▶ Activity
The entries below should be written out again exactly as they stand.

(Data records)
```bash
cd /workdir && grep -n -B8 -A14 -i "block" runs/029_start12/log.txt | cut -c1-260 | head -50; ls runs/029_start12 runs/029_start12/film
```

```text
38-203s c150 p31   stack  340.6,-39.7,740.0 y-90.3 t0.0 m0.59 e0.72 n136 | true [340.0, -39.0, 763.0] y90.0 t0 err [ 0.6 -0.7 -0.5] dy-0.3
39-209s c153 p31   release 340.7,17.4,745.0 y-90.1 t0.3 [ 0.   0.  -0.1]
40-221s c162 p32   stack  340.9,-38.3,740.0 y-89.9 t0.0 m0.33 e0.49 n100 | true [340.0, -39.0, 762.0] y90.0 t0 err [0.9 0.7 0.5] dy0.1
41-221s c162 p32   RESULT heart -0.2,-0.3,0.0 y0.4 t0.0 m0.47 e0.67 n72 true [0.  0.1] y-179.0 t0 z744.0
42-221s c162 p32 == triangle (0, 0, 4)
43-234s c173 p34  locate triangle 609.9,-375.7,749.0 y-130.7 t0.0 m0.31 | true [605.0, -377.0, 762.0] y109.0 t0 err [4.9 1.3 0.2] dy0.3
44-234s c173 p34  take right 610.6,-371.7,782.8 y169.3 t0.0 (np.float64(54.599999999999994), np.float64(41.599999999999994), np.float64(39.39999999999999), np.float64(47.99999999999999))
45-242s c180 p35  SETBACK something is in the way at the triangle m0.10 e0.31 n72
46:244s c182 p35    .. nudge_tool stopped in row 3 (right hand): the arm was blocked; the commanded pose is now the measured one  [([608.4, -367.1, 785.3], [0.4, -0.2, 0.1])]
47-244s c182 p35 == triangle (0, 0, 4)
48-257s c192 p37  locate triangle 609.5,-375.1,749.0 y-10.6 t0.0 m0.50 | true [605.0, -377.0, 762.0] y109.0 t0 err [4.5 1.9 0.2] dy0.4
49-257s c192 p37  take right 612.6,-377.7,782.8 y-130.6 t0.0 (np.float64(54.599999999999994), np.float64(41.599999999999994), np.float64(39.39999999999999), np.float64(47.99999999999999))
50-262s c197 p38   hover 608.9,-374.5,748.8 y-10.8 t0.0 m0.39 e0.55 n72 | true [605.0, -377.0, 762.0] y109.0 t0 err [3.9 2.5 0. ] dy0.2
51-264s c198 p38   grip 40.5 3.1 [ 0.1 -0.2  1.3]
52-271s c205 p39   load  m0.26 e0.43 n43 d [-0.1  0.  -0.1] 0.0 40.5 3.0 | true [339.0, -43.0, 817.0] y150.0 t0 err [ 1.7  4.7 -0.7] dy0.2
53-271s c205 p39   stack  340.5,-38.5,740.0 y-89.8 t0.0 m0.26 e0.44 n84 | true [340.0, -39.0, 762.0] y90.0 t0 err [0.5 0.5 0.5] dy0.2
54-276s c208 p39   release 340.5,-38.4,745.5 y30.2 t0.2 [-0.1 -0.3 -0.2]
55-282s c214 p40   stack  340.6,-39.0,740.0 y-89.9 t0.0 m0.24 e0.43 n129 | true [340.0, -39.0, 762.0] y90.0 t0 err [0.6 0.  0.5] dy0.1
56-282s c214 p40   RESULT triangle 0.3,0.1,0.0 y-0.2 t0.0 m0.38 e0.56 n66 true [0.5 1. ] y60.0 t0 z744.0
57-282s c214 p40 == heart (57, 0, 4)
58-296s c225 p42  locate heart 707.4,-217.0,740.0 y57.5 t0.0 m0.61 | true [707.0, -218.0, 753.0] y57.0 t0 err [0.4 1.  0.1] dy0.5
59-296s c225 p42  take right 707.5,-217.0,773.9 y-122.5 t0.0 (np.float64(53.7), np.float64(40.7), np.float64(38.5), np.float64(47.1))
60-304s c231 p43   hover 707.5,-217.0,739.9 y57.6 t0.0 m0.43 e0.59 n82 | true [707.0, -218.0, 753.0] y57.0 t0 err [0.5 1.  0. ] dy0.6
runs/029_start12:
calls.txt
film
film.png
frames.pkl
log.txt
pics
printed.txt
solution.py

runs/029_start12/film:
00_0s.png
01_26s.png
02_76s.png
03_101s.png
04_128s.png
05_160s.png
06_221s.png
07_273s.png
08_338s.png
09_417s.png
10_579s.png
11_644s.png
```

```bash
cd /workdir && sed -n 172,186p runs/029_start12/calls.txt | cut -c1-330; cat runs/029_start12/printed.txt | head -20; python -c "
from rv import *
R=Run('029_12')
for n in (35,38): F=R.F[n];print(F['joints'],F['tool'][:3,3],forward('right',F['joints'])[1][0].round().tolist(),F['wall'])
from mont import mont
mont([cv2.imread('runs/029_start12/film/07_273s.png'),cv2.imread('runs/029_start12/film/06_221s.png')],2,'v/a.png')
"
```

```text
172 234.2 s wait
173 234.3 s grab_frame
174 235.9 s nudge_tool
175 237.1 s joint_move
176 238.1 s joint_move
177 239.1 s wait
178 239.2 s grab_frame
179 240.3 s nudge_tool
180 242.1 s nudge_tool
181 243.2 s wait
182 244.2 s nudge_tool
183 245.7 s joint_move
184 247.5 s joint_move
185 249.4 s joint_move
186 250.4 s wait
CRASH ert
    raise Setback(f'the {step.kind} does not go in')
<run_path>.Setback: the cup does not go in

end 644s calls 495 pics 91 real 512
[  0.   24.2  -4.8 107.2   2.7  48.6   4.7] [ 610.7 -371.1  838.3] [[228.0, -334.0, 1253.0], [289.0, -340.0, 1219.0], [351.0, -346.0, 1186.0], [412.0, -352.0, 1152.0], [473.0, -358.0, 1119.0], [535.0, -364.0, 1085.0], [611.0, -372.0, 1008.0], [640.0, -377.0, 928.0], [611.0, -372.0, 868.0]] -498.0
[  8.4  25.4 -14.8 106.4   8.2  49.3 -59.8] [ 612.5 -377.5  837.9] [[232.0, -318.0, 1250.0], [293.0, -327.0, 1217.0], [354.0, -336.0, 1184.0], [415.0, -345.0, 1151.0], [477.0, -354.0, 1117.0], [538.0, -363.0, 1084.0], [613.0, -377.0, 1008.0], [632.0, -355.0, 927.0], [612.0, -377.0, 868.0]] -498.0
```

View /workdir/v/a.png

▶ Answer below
```bash
cd /workdir && grep -n -B8 -A14 -i "block" runs/029_start12/log.txt | cut -c1-260 | head -50; ls runs/029_start12 runs/029_start12/film
```

```text
38-203s c150 p31   stack  340.6,-39.7,740.0 y-90.3 t0.0 m0.59 e0.72 n136 | true [340.0, -39.0, 763.0] y90.0 t0 err [ 0.6 -0.7 -0.5] dy-0.3
39-209s c153 p31   release 340.7,17.4,745.0 y-90.1 t0.3 [ 0.   0.  -0.1]
40-221s c162 p32   stack  340.9,-38.3,740.0 y-89.9 t0.0 m0.33 e0.49 n100 | true [340.0, -39.0, 762.0] y90.0 t0 err [0.9 0.7 0.5] dy0.1
41-221s c162 p32   RESULT heart -0.2,-0.3,0.0 y0.4 t0.0 m0.47 e0.67 n72 true [0.  0.1] y-179.0 t0 z744.0
42-221s c162 p32 == triangle (0, 0, 4)
43-234s c173 p34  locate triangle 609.9,-375.7,749.0 y-130.7 t0.0 m0.31 | true [605.0, -377.0, 762.0] y109.0 t0 err [4.9 1.3 0.2] dy0.3
44-234s c173 p34  take right 610.6,-371.7,782.8 y169.3 t0.0 (np.float64(54.599999999999994), np.float64(41.599999999999994), np.float64(39.39999999999999), np.float64(47.99999999999999))
45-242s c180 p35  SETBACK something is in the way at the triangle m0.10 e0.31 n72
46:244s c182 p35    .. nudge_tool stopped in row 3 (right hand): the arm was blocked; the commanded pose is now the measured one  [([608.4, -367.1, 785.3], [0.4, -0.2, 0.1])]
47-244s c182 p35 == triangle (0, 0, 4)
48-257s c192 p37  locate triangle 609.5,-375.1,749.0 y-10.6 t0.0 m0.50 | true [605.0, -377.0, 762.0] y109.0 t0 err [4.5 1.9 0.2] dy0.4
49-257s c192 p37  take right 612.6,-377.7,782.8 y-130.6 t0.0 (np.float64(54.599999999999994), np.float64(41.599999999999994), np.float64(39.39999999999999), np.float64(47.99999999999999))
50-262s c197 p38   hover 608.9,-374.5,748.8 y-10.8 t0.0 m0.39 e0.55 n72 | true [605.0, -377.0, 762.0] y109.0 t0 err [3.9 2.5 0. ] dy0.2
51-264s c198 p38   grip 40.5 3.1 [ 0.1 -0.2  1.3]
52-271s c205 p39   load  m0.26 e0.43 n43 d [-0.1  0.  -0.1] 0.0 40.5 3.0 | true [339.0, -43.0, 817.0] y150.0 t0 err [ 1.7  4.7 -0.7] dy0.2
53-271s c205 p39   stack  340.5,-38.5,740.0 y-89.8 t0.0 m0.26 e0.44 n84 | true [340.0, -39.0, 762.0] y90.0 t0 err [0.5 0.5 0.5] dy0.2
54-276s c208 p39   release 340.5,-38.4,745.5 y30.2 t0.2 [-0.1 -0.3 -0.2]
55-282s c214 p40   stack  340.6,-39.0,740.0 y-89.9 t0.0 m0.24 e0.43 n129 | true [340.0, -39.0, 762.0] y90.0 t0 err [0.6 0.  0.5] dy0.1
56-282s c214 p40   RESULT triangle 0.3,0.1,0.0 y-0.2 t0.0 m0.38 e0.56 n66 true [0.5 1. ] y60.0 t0 z744.0
57-282s c214 p40 == heart (57, 0, 4)
58-296s c225 p42  locate heart 707.4,-217.0,740.0 y57.5 t0.0 m0.61 | true [707.0, -218.0, 753.0] y57.0 t0 err [0.4 1.  0.1] dy0.5
59-296s c225 p42  take right 707.5,-217.0,773.9 y-122.5 t0.0 (np.float64(53.7), np.float64(40.7), np.float64(38.5), np.float64(47.1))
60-304s c231 p43   hover 707.5,-217.0,739.9 y57.6 t0.0 m0.43 e0.59 n82 | true [707.0, -218.0, 753.0] y57.0 t0 err [0.5 1.  0. ] dy0.6
runs/029_start12:
calls.txt
film
film.png
frames.pkl
log.txt
pics
printed.txt
solution.py

runs/029_start12/film:
00_0s.png
01_26s.png
02_76s.png
03_101s.png
04_128s.png
05_160s.png
06_221s.png
07_273s.png
08_338s.png
09_417s.png
10_579s.png
11_644s.png
```

```bash
cd /workdir && sed -n 172,186p runs/029_start12/calls.txt | cut -c1-330; cat runs/029_start12/printed.txt | head -20; python -c "
from rv import *
R=Run('029_12')
for n in (35,38): F=R.F[n];print(F['joints'],F['tool'][:3,3],forward('right',F['joints'])[1][0].round().tolist(),F['wall'])
from mont import mont
mont([cv2.imread('runs/029_start12/film/07_273s.png'),cv2.imread('runs/029_start12/film/06_221s.png')],2,'v/a.png')
"
```

```text
172 234.2 s wait
173 234.3 s grab_frame
174 235.9 s nudge_tool
175 237.1 s joint_move
176 238.1 s joint_move
177 239.1 s wait
178 239.2 s grab_frame
179 240.3 s nudge_tool
180 242.1 s nudge_tool
181 243.2 s wait
182 244.2 s nudge_tool
183 245.7 s joint_move
184 247.5 s joint_move
185 249.4 s joint_move
186 250.4 s wait
CRASH ert
    raise Setback(f'the {step.kind} does not go in')
<run_path>.Setback: the cup does not go in

end 644s calls 495 pics 91 real 512
[  0.   24.2  -4.8 107.2   2.7  48.6   4.7] [ 610.7 -371.1  838.3] [[228.0, -334.0, 1253.0], [289.0, -340.0, 1219.0], [351.0, -346.0, 1186.0], [412.0, -352.0, 1152.0], [473.0, -358.0, 1119.0], [535.0, -364.0, 1085.0], [611.0, -372.0, 1008.0], [640.0, -377.0, 928.0], [611.0, -372.0, 868.0]] -498.0
[  8.4  25.4 -14.8 106.4   8.2  49.3 -59.8] [ 612.5 -377.5  837.9] [[232.0, -318.0, 1250.0], [293.0, -327.0, 1217.0], [354.0, -336.0, 1184.0], [415.0, -345.0, 1151.0], [477.0, -354.0, 1117.0], [538.0, -363.0, 1084.0], [613.0, -377.0, 1008.0], [632.0, -355.0, 927.0], [612.0, -377.0, 868.0]] -498.0
```

View /workdir/v/a.png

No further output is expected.